Baked into these terms is a sense of the way that attraction can catch you off guard. It’s not always or even often what we’re taught is attractive. You could say that these labels are mapping a world of surprised delight, which describes so much of the horniness on social media. On TikTok, women, especially, are going wild for vaguely “nerdy” guys spinning Rubik's cubes and doing elaborate yo-yo tricks. A sampling of comments on the latter video:
this guy fucks
Ngl this did something for me
He definitely knows where it is
I’m gunna need to [understand] the psychology behind why I am immediately attracted to this man
Even with more traditional masculine types—say, the wood-chopping guy on TikTok—the thirsty commentary often dramatizes the absurd intensity of desire itself (e.g. “Chop me into a million pieces”). As I wrote in 2023 of the evolution of the term “daddy”:
It often reflects playful and outrageous horniness; it’s all about the unrepentant giddiness of the person declaring someone’s daddyhood. It’s a humorous response to the spark of desire—or even just the weird flutter of feeling that can arise for, say, a monster with a mushroom for a head. [It’s] the spirit of teenage fandom directed with comedic, self-aware zeal toward a particular category of middle-aged men.

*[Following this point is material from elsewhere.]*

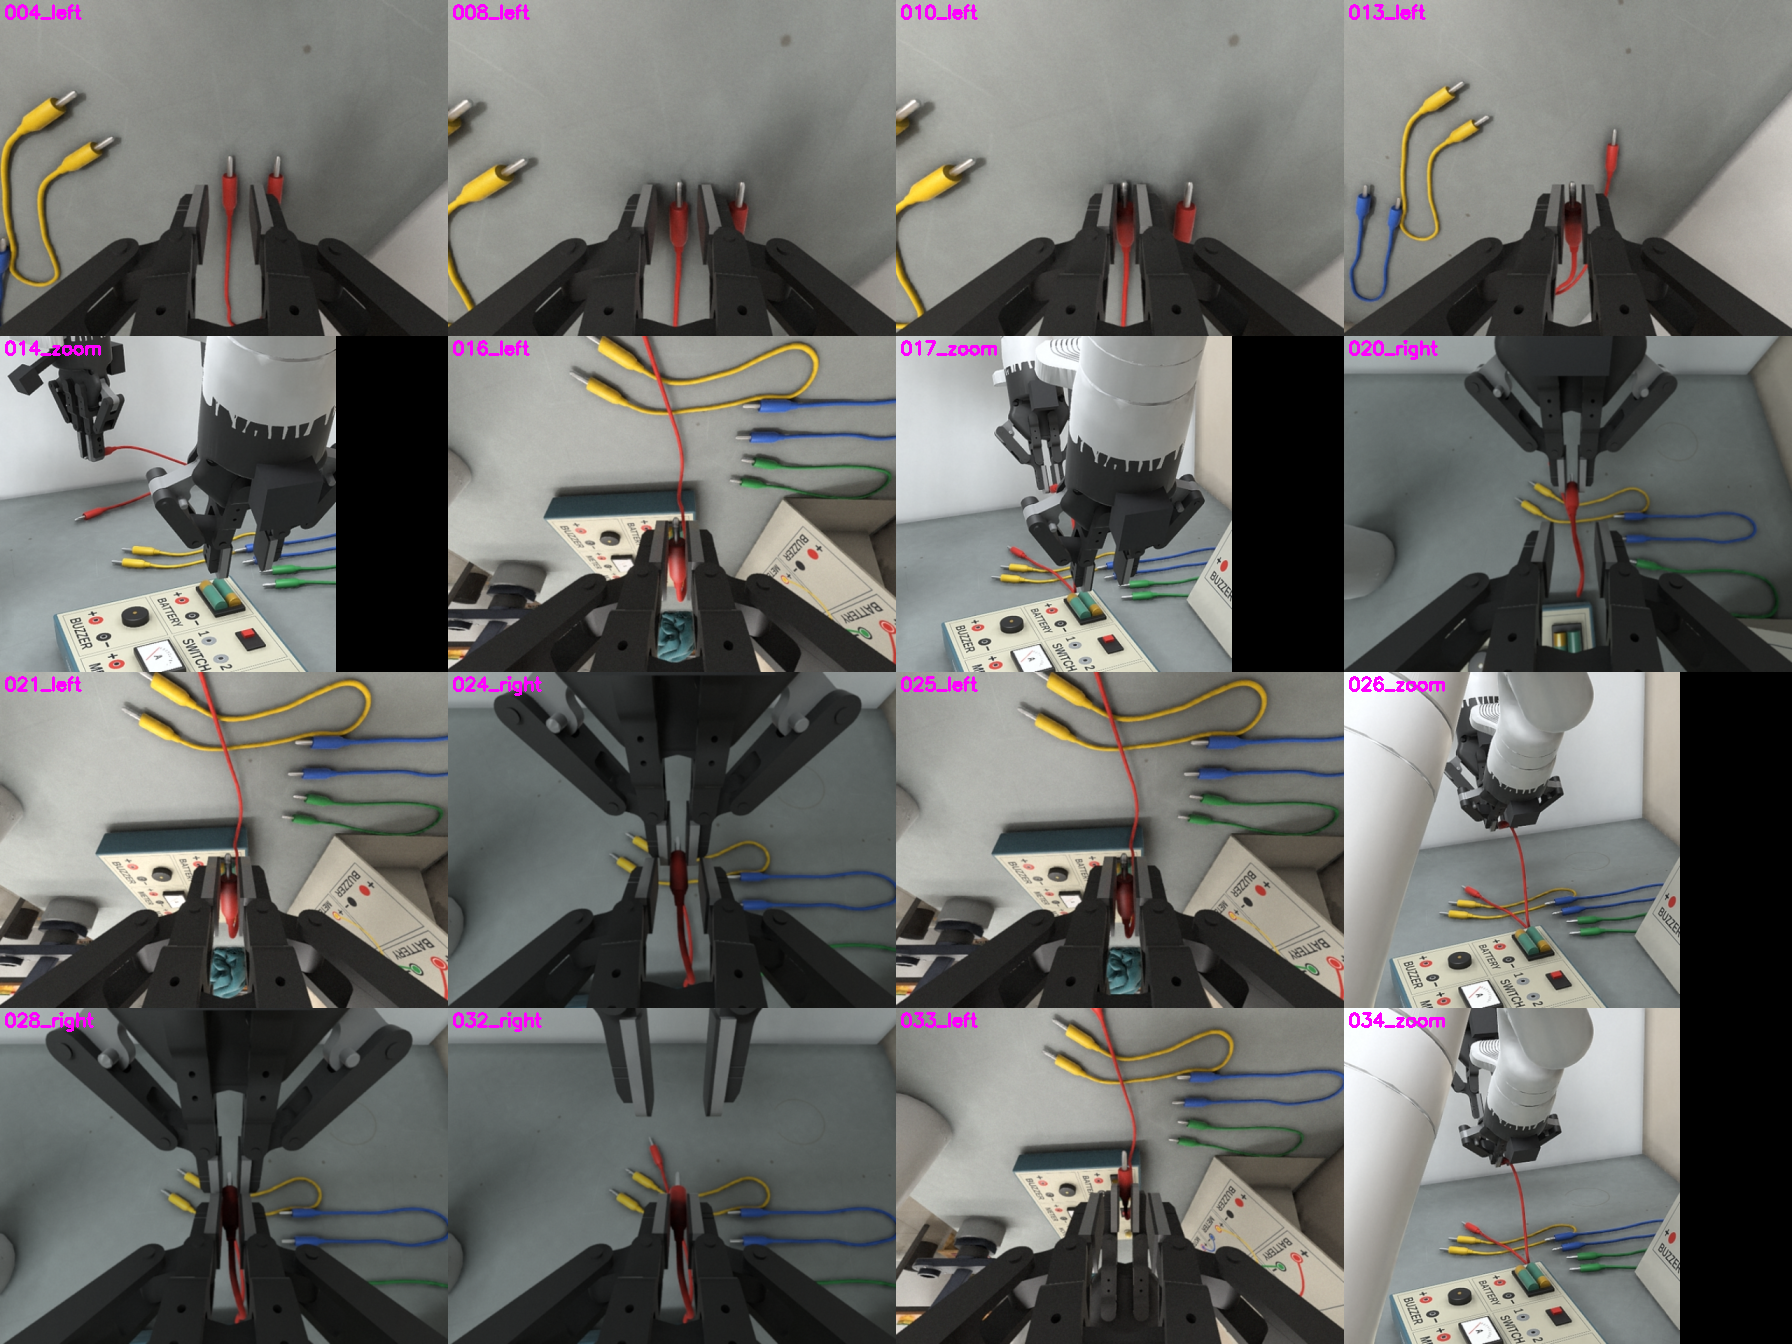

That years-ago Pascal media frenzy emerged from a trend of having men in Hollywood read “thirsty tweets” out loud. The joke of it was the over-the-top nature of these comments. It’s routine now for famous men to be confronted with evidence of fan horniness, only to express an aw-shucks befuddlement (see: Gavin Newsom and Christopher Meloni asking what “zaddy” means).
These interactions are often silly, light-hearted attempts at virality on the part of journalists, but they’re also revealing of the fraught gender politics of men—straight men, especially—being treated as objects of desire. Men act and women appear, right? “Men look at women,” as John Berger wrote. “Women watch themselves being looked at.” What happens when men are looked at by women?
It’s almost like we feel the need to invent a whole new language to talk about it.